The simulation results have confirmed the technical feasibility of the proposed system. It paves the way for next stage progression in small scale real tests and future commercialization of the technology.

(5)

Because of the optimal design and control of the hybrid system, energy efficiency and cost efficiency will be improved. This has a significant economic implications. Moreover, the reduction in CO₂ emissions will have an additional benefit from Carbon Trading Scheme in China.

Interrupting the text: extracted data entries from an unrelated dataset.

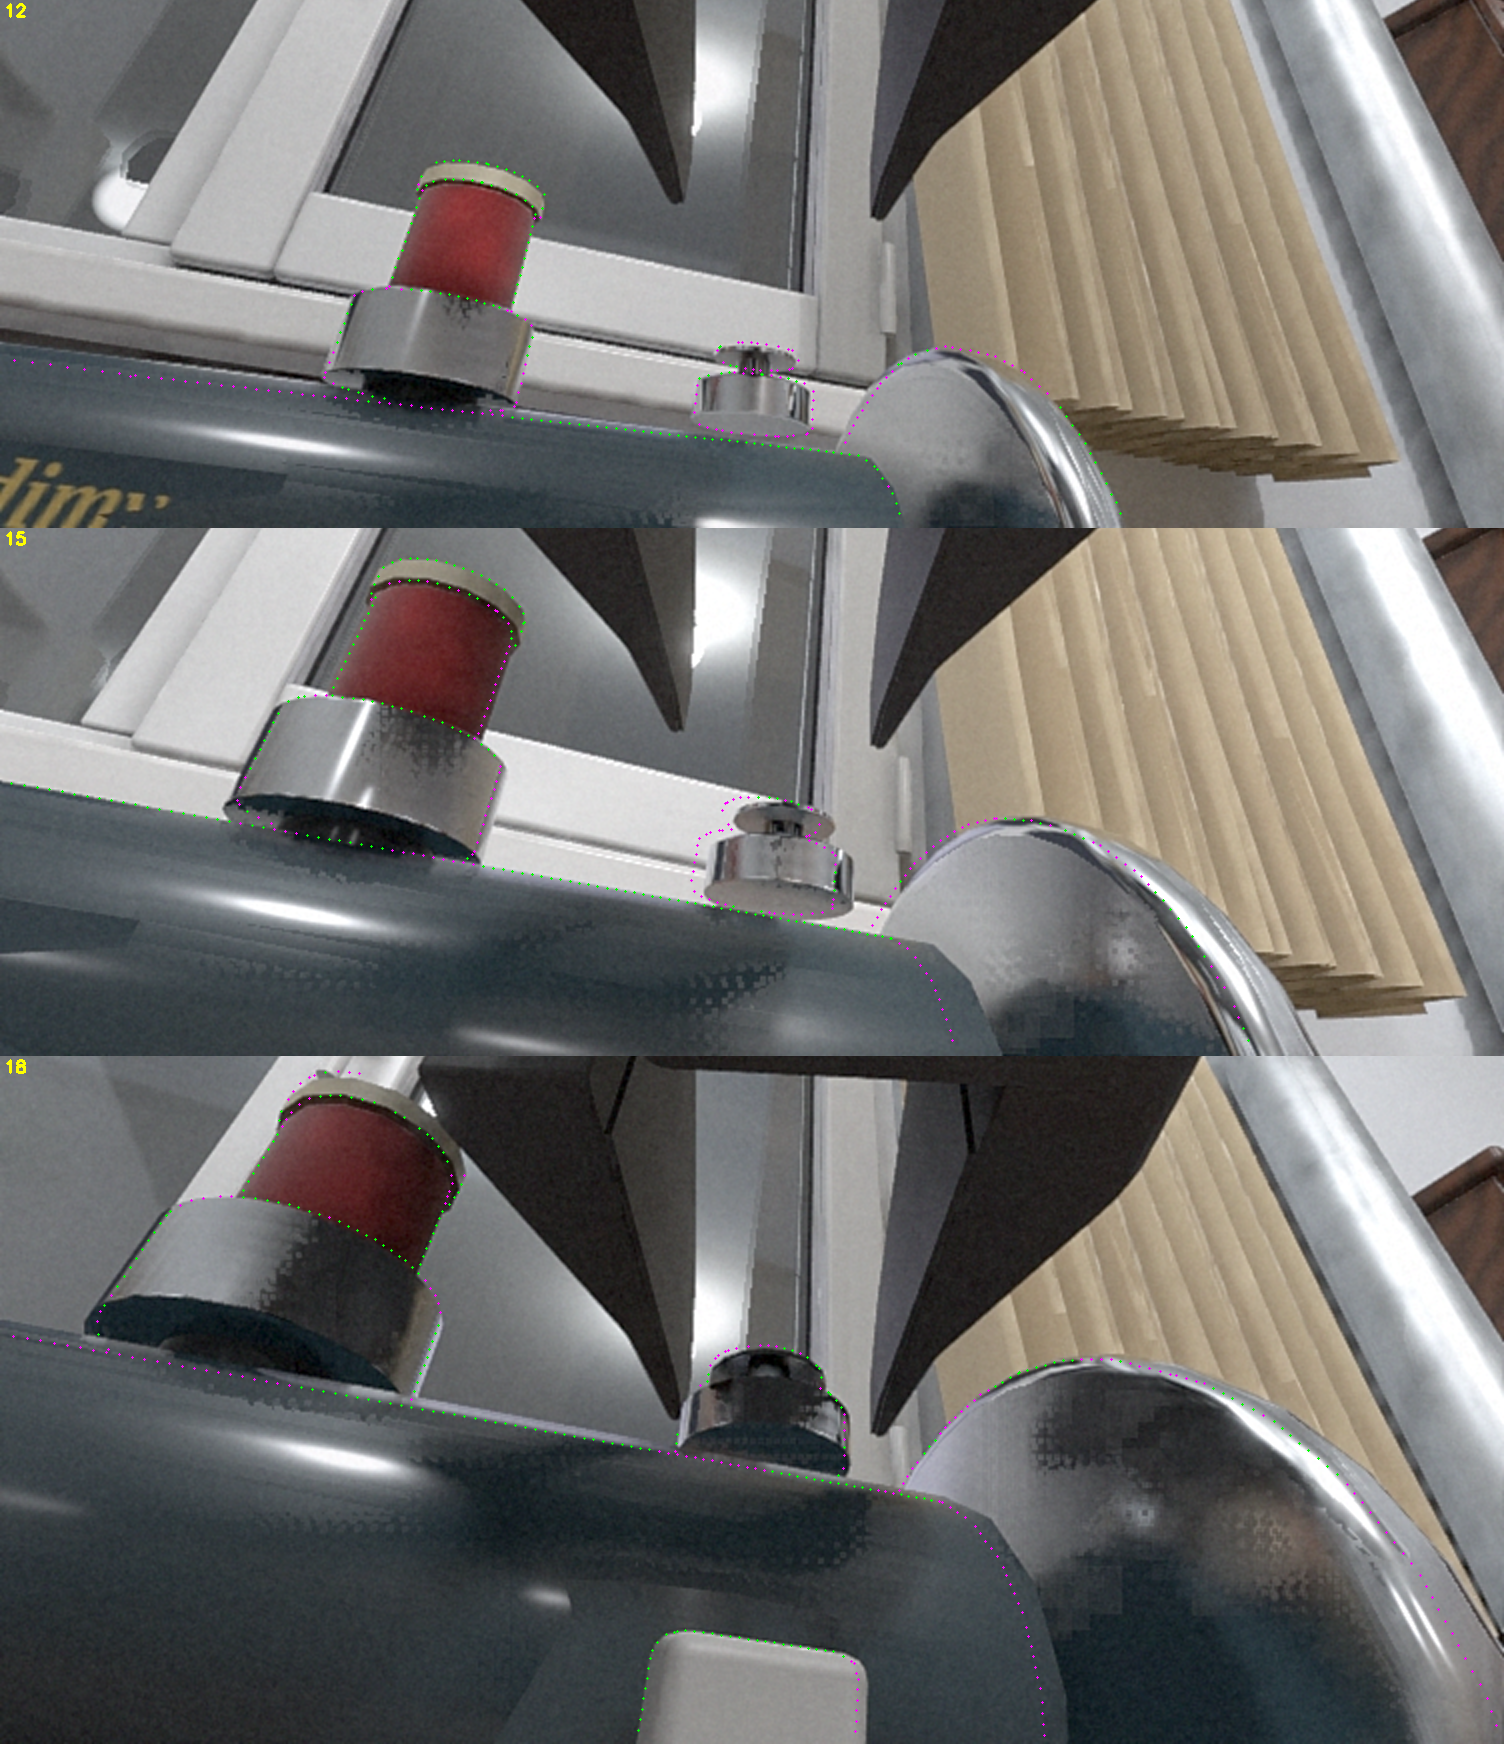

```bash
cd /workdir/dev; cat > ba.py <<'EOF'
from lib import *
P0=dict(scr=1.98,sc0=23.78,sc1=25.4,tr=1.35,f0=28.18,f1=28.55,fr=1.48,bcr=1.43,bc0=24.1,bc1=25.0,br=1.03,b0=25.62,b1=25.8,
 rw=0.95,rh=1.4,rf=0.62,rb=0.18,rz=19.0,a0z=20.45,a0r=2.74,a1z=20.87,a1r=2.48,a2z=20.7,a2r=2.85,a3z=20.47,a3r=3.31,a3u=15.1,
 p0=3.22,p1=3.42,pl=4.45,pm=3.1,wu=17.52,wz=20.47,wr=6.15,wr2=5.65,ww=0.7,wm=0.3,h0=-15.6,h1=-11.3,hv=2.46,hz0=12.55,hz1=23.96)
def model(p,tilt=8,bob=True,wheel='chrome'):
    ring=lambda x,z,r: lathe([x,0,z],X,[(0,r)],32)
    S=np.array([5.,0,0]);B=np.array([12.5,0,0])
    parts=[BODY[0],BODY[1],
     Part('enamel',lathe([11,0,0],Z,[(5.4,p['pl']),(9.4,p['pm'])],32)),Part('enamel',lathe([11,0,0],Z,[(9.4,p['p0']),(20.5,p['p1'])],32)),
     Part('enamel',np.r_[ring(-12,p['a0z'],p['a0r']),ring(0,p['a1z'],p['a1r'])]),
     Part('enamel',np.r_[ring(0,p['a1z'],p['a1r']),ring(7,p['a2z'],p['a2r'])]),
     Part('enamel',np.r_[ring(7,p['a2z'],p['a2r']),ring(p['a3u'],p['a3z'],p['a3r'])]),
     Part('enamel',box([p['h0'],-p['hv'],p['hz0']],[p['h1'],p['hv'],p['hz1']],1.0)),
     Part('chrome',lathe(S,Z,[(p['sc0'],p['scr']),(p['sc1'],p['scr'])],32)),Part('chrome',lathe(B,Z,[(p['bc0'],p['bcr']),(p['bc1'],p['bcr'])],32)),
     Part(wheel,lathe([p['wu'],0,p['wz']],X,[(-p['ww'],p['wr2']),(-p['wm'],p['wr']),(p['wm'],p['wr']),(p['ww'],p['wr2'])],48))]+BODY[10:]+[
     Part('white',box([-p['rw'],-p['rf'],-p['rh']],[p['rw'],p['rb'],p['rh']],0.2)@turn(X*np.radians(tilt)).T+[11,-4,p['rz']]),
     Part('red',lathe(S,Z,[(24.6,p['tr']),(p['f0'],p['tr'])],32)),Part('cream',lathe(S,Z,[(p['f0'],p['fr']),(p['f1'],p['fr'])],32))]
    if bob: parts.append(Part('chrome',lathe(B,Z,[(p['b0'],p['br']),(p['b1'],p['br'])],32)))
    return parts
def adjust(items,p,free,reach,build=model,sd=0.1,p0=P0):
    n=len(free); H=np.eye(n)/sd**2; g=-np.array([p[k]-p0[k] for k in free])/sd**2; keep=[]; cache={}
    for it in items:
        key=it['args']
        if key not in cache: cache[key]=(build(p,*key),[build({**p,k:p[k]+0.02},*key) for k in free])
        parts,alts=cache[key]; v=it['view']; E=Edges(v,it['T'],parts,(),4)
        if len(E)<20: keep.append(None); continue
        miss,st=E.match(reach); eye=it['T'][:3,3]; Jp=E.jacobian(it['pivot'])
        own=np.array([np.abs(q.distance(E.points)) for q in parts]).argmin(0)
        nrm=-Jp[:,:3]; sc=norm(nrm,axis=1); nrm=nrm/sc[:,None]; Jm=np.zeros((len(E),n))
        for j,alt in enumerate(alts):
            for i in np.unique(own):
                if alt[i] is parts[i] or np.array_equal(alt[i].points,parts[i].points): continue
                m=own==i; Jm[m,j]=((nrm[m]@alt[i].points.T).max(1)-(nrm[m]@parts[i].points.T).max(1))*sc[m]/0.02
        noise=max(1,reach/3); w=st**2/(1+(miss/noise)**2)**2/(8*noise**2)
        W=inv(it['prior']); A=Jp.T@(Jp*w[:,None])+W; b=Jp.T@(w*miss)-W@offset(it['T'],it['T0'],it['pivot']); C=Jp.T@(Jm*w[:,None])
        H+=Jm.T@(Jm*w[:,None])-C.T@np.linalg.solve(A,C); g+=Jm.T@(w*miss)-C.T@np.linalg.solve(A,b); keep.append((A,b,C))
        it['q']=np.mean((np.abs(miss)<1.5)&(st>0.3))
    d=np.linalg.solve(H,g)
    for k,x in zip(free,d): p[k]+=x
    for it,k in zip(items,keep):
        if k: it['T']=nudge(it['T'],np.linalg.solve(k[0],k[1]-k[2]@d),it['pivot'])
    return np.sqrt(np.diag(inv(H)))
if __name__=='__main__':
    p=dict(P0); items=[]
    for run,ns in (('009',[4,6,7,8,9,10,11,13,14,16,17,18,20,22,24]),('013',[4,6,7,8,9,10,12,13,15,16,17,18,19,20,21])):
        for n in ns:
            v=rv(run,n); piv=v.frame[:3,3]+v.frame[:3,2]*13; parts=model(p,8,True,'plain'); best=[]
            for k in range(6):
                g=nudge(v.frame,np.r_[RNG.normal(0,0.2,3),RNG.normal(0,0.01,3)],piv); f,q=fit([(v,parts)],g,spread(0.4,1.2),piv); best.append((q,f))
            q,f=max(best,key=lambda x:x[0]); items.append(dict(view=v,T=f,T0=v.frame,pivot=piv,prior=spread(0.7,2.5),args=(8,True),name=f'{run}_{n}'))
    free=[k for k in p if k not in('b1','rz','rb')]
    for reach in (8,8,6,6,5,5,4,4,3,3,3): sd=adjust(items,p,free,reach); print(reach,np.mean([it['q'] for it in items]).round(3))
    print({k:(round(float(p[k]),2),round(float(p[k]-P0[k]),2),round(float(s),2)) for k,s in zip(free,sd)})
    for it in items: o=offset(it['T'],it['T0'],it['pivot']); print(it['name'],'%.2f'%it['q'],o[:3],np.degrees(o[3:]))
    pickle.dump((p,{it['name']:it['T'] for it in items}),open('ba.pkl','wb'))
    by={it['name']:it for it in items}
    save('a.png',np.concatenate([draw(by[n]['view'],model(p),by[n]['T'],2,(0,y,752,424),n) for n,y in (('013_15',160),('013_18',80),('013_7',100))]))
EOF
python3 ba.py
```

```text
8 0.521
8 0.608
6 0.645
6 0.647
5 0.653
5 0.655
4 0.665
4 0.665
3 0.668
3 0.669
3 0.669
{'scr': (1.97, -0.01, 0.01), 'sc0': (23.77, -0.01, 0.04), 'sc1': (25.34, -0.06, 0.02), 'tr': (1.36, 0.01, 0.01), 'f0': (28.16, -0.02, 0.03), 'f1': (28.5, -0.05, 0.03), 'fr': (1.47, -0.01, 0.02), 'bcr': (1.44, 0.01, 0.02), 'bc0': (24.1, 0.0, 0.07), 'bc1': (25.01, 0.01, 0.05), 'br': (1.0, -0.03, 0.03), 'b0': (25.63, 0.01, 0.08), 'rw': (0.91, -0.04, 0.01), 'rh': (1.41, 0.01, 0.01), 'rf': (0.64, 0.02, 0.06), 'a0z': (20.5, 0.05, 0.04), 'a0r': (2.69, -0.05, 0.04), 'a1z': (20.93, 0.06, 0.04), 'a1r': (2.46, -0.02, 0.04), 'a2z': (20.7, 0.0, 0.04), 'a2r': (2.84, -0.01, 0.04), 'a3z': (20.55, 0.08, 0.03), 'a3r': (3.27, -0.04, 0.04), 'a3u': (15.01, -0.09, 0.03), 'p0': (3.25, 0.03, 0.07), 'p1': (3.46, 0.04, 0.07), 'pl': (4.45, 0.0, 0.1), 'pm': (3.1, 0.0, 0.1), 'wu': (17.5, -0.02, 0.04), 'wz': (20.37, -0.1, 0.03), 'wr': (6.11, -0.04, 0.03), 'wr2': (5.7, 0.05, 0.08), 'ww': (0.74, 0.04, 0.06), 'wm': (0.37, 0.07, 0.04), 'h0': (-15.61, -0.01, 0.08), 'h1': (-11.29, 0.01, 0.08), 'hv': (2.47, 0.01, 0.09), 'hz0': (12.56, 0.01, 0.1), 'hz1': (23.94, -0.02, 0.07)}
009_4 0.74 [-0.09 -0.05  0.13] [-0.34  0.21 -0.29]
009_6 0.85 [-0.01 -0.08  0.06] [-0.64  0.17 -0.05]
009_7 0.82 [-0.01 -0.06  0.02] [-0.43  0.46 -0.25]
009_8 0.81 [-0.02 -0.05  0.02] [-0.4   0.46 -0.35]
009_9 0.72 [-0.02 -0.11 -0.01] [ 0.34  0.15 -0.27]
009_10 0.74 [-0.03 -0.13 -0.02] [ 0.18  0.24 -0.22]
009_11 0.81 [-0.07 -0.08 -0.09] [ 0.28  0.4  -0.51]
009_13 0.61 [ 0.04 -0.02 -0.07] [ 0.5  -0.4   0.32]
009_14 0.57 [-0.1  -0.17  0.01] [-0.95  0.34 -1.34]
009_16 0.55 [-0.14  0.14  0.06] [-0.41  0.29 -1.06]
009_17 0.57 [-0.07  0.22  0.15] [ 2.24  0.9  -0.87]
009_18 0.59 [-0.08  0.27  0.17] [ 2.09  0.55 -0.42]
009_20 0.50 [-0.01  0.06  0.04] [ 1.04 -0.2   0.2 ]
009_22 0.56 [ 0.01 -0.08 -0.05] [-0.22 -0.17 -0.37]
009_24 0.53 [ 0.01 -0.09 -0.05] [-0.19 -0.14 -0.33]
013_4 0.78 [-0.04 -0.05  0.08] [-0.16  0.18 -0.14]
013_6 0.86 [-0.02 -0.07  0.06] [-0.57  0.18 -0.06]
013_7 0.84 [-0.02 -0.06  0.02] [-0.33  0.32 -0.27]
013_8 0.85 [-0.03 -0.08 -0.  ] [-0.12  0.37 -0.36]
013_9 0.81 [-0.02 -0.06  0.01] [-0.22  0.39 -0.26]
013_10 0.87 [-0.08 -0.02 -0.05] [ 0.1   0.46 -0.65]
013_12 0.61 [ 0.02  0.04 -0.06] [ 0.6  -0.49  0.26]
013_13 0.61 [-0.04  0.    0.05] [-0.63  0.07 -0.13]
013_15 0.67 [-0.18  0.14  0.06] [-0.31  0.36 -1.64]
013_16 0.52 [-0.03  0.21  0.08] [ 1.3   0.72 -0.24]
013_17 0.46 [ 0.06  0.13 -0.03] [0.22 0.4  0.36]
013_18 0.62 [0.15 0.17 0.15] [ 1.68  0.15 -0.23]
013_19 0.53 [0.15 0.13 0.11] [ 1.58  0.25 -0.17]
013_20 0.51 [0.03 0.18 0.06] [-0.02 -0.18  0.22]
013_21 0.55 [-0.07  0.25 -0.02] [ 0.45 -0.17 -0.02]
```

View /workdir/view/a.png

As this is just a theoretical study in pioneering stage in China, there are several pertinent aspects need to be fully investigated before real system implementation and applications. These are:

(1)

Development of a full-scale simulation with hardware-in-loop real-time simulator for feasibility investigation.

(2)

Development of a full scale demonstration experimental setup of the system.

(3)

Conduction economic analysis, costs and gains, energy trading and carbon trading.

(4)

Carrying out a study on other social, environmental, legal impacts to minimize the uptake of the proposed technology.